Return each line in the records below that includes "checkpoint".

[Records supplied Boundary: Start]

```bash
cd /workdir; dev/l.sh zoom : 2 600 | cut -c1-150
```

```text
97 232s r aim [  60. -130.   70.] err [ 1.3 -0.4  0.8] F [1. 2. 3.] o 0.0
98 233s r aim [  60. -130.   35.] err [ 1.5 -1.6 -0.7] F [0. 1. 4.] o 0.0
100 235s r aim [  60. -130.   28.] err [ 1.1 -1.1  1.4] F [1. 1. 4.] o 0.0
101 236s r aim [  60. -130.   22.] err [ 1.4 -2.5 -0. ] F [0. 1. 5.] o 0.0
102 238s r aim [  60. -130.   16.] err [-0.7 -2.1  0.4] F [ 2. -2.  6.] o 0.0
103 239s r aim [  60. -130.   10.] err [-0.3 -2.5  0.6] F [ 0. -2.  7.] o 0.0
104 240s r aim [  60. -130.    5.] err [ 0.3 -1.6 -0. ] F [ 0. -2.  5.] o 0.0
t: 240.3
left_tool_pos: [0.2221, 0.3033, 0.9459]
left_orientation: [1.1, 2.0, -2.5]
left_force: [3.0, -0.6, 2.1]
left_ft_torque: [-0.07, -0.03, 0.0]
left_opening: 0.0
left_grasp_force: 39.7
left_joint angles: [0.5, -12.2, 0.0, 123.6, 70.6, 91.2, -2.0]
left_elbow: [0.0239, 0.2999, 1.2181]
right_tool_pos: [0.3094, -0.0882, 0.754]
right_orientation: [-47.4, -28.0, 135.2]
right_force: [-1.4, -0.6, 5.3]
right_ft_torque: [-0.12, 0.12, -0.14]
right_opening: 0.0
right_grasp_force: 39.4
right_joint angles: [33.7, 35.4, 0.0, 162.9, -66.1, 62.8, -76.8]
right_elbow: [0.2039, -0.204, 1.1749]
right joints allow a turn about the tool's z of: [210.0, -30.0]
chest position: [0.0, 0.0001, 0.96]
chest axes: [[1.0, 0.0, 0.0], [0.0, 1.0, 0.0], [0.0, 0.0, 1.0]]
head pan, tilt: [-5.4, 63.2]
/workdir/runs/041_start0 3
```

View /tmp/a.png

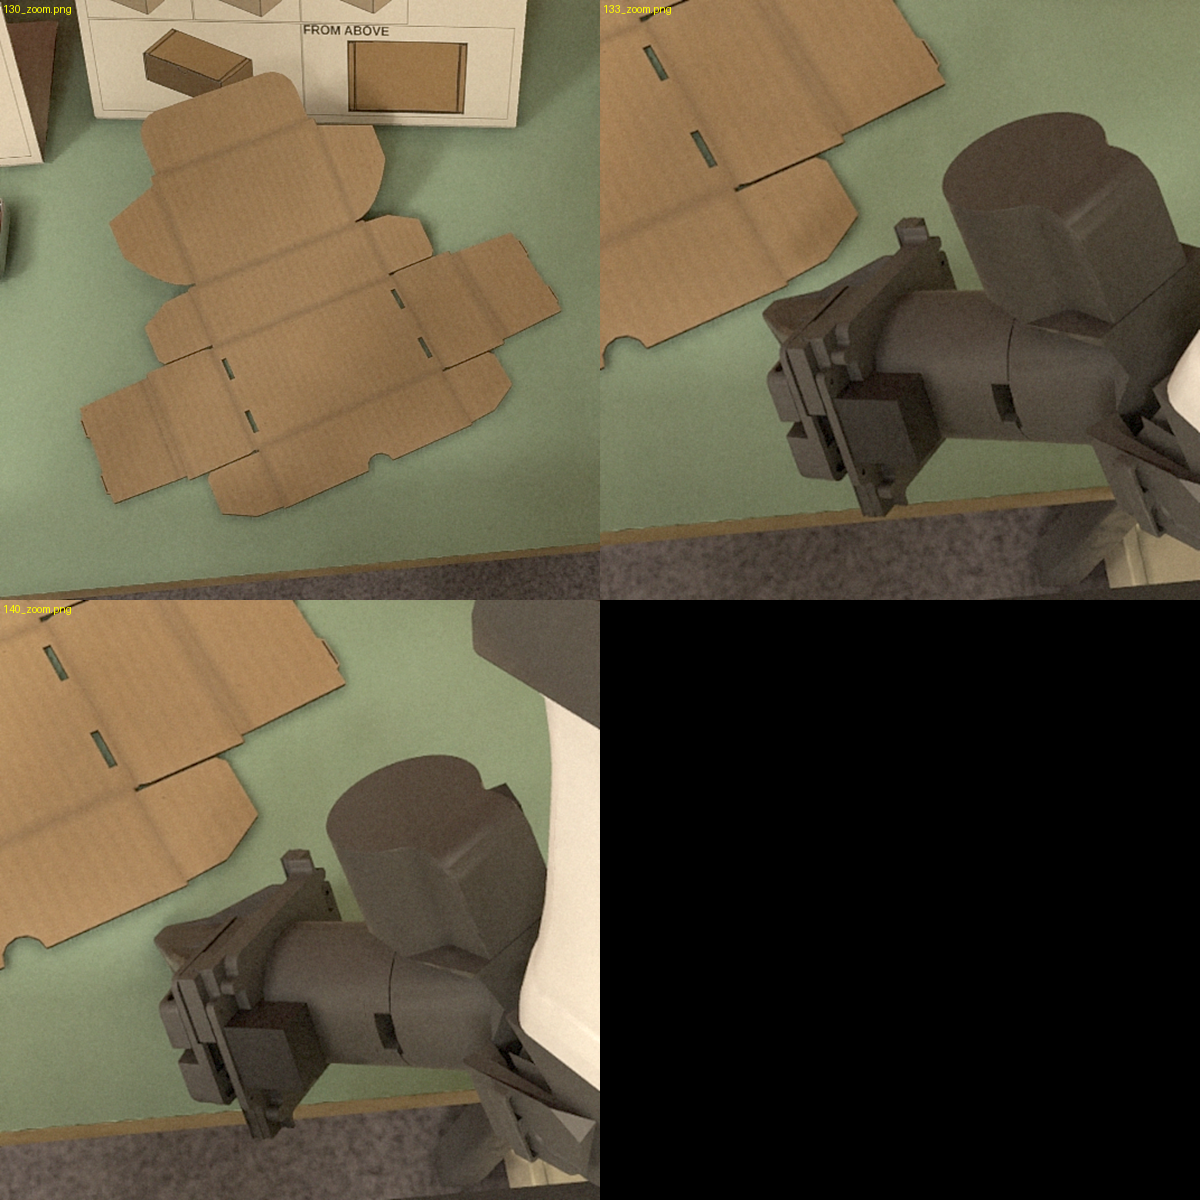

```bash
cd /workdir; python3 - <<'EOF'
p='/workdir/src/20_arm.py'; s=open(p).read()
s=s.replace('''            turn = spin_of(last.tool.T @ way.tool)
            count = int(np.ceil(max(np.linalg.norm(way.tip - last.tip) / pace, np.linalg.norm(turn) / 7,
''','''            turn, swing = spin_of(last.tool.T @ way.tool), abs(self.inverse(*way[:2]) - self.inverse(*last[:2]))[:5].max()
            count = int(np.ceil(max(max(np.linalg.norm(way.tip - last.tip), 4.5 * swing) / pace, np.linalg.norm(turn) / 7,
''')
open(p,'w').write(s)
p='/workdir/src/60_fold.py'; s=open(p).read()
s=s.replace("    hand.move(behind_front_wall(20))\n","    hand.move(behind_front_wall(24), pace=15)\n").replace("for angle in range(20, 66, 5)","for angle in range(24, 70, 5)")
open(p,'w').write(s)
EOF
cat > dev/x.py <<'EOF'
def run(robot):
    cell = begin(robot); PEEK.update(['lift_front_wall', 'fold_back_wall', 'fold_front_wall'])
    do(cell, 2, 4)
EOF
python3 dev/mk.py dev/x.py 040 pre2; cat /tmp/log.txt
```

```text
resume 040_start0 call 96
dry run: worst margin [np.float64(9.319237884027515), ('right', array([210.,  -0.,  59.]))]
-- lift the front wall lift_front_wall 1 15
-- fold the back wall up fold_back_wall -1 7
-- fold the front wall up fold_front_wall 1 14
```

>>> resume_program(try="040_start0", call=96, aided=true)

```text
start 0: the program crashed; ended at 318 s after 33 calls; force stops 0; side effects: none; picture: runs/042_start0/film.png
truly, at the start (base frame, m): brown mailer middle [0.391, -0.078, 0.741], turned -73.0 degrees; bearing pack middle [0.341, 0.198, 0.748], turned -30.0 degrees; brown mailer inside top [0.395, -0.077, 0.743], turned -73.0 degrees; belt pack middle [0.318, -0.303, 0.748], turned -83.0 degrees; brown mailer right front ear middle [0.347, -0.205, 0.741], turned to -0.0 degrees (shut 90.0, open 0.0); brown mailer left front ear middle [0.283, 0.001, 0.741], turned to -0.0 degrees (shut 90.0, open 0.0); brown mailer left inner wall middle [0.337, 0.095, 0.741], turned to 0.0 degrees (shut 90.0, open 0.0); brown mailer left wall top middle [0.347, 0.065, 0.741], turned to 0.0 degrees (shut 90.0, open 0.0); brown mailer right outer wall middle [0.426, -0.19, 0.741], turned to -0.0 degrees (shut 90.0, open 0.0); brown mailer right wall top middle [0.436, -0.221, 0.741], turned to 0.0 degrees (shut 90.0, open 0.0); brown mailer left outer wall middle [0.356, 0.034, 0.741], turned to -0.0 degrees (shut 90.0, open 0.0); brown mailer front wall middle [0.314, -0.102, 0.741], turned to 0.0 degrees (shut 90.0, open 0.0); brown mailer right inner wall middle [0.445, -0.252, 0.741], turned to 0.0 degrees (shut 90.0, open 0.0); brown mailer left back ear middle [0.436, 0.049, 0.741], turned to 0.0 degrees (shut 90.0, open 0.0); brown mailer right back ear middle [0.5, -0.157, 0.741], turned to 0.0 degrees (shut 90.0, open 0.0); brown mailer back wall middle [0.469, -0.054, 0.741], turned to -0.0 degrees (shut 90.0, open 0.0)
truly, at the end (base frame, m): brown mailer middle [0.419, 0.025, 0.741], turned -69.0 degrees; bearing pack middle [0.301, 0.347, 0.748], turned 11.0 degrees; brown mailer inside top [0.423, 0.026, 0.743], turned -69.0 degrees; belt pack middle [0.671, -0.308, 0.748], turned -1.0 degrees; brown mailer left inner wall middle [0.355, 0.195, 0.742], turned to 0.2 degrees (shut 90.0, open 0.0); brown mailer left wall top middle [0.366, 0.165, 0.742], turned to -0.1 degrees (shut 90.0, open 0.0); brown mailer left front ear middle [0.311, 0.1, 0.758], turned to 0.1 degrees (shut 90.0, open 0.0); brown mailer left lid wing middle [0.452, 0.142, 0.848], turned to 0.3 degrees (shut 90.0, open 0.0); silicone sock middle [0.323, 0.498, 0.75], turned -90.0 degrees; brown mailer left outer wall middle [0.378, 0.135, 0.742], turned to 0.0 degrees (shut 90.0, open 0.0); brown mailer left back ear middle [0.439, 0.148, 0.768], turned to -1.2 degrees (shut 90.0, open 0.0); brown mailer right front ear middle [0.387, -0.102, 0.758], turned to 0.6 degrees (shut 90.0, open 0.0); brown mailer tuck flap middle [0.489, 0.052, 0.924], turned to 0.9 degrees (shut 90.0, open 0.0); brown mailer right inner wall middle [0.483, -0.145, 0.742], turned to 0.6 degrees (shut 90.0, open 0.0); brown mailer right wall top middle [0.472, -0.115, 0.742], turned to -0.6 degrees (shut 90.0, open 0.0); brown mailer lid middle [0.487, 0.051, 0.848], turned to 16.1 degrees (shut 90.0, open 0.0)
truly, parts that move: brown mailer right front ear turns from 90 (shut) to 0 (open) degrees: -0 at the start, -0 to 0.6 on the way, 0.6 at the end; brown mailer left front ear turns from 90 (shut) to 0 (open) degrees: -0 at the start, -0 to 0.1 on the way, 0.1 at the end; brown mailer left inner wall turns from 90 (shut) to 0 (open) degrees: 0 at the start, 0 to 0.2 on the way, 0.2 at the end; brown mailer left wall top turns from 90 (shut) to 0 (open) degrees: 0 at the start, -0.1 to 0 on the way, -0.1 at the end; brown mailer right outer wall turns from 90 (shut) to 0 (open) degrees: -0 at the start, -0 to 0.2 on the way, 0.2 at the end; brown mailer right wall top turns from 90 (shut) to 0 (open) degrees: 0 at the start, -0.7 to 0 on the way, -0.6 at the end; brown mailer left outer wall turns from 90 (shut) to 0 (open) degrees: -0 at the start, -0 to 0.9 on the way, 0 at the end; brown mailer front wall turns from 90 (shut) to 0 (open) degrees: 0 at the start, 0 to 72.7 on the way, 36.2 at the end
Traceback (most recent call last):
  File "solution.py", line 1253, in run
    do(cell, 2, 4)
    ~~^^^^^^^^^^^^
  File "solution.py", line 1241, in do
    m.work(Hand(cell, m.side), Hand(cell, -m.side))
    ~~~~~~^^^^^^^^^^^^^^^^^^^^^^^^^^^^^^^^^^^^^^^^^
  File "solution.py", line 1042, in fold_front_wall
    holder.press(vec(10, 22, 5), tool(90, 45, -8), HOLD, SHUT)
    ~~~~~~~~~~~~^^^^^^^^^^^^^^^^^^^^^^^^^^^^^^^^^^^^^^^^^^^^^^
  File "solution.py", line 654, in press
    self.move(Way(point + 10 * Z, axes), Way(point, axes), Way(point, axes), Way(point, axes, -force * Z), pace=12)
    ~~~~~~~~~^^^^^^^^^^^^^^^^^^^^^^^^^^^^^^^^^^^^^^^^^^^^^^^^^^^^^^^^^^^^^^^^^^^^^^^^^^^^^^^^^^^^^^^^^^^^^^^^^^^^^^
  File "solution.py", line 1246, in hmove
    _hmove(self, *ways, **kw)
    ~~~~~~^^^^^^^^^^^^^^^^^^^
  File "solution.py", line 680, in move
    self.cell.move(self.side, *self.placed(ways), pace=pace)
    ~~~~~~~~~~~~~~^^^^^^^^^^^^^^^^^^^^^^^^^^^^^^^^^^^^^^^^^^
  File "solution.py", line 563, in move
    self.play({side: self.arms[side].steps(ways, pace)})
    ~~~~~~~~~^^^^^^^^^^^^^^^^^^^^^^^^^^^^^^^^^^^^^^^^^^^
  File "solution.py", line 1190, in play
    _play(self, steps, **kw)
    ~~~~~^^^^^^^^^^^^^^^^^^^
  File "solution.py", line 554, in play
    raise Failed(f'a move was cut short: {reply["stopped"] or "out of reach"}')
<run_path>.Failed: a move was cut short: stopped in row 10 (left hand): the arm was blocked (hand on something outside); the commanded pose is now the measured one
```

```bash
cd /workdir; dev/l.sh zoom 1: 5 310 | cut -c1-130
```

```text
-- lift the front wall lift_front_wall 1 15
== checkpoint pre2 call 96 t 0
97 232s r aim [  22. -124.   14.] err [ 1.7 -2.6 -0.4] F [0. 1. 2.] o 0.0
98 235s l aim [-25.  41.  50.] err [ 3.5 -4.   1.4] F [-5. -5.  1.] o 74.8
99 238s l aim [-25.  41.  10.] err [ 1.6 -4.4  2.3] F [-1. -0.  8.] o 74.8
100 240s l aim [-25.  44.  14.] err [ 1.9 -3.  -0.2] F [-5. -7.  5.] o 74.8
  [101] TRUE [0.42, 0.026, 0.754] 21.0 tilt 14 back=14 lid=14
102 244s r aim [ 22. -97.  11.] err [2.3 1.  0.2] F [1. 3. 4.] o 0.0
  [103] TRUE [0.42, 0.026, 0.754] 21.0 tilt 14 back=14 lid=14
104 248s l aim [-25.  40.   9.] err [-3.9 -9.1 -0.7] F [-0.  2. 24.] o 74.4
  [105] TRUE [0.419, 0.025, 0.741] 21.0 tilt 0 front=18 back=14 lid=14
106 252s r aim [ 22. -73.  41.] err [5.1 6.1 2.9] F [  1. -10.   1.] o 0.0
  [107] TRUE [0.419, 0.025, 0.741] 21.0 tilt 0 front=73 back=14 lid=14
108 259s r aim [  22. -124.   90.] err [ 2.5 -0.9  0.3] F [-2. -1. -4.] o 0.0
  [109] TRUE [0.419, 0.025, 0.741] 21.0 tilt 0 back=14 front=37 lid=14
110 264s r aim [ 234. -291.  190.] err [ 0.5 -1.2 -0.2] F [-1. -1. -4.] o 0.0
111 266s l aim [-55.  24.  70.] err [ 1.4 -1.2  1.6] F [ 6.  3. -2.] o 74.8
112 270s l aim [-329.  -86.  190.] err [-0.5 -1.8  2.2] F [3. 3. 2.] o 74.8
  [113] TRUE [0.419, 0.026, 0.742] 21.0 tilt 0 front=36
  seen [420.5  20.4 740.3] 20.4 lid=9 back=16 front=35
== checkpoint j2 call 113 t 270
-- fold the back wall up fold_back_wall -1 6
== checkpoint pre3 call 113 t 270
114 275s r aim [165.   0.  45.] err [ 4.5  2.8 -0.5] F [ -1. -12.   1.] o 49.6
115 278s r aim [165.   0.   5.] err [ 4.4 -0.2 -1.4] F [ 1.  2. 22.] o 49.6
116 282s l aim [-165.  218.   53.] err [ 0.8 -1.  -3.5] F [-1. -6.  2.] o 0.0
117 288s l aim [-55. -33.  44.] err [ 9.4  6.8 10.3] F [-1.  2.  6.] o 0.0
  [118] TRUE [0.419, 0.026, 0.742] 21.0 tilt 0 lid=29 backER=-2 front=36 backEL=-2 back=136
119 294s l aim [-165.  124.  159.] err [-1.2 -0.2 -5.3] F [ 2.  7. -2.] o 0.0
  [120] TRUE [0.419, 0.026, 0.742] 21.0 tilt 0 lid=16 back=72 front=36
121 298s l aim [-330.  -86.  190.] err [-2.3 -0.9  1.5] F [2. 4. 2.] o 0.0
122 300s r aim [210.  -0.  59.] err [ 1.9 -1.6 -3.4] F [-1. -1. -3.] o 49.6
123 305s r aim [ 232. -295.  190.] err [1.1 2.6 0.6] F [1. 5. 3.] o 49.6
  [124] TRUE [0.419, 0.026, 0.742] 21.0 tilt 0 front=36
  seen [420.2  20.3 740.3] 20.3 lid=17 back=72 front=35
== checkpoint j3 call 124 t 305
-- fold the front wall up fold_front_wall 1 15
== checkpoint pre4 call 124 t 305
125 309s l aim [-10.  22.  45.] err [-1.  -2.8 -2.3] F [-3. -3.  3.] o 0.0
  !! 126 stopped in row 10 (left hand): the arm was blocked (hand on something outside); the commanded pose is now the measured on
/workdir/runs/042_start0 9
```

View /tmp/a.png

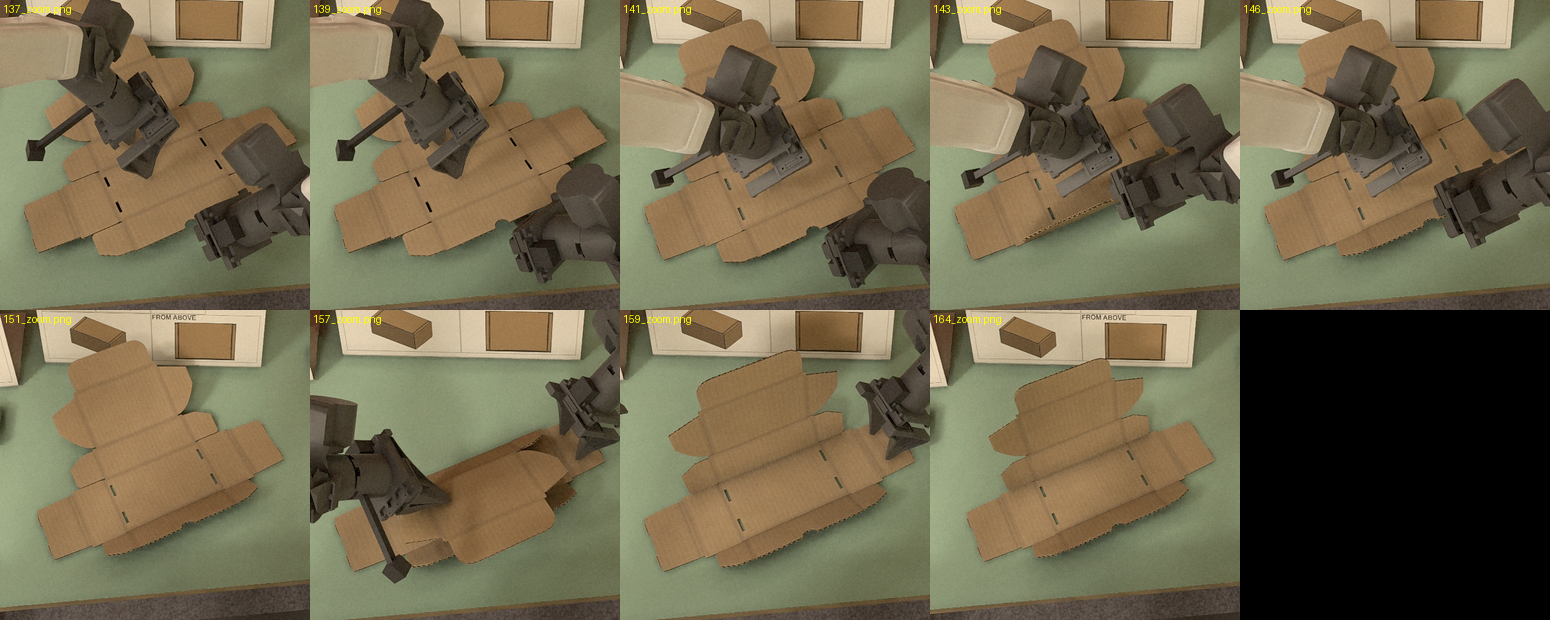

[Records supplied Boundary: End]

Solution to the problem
== checkpoint pre2 call 96 t 0
== checkpoint j2 call 113 t 270
== checkpoint pre3 call 113 t 270
== checkpoint j3 call 124 t 305
== checkpoint pre4 call 124 t 305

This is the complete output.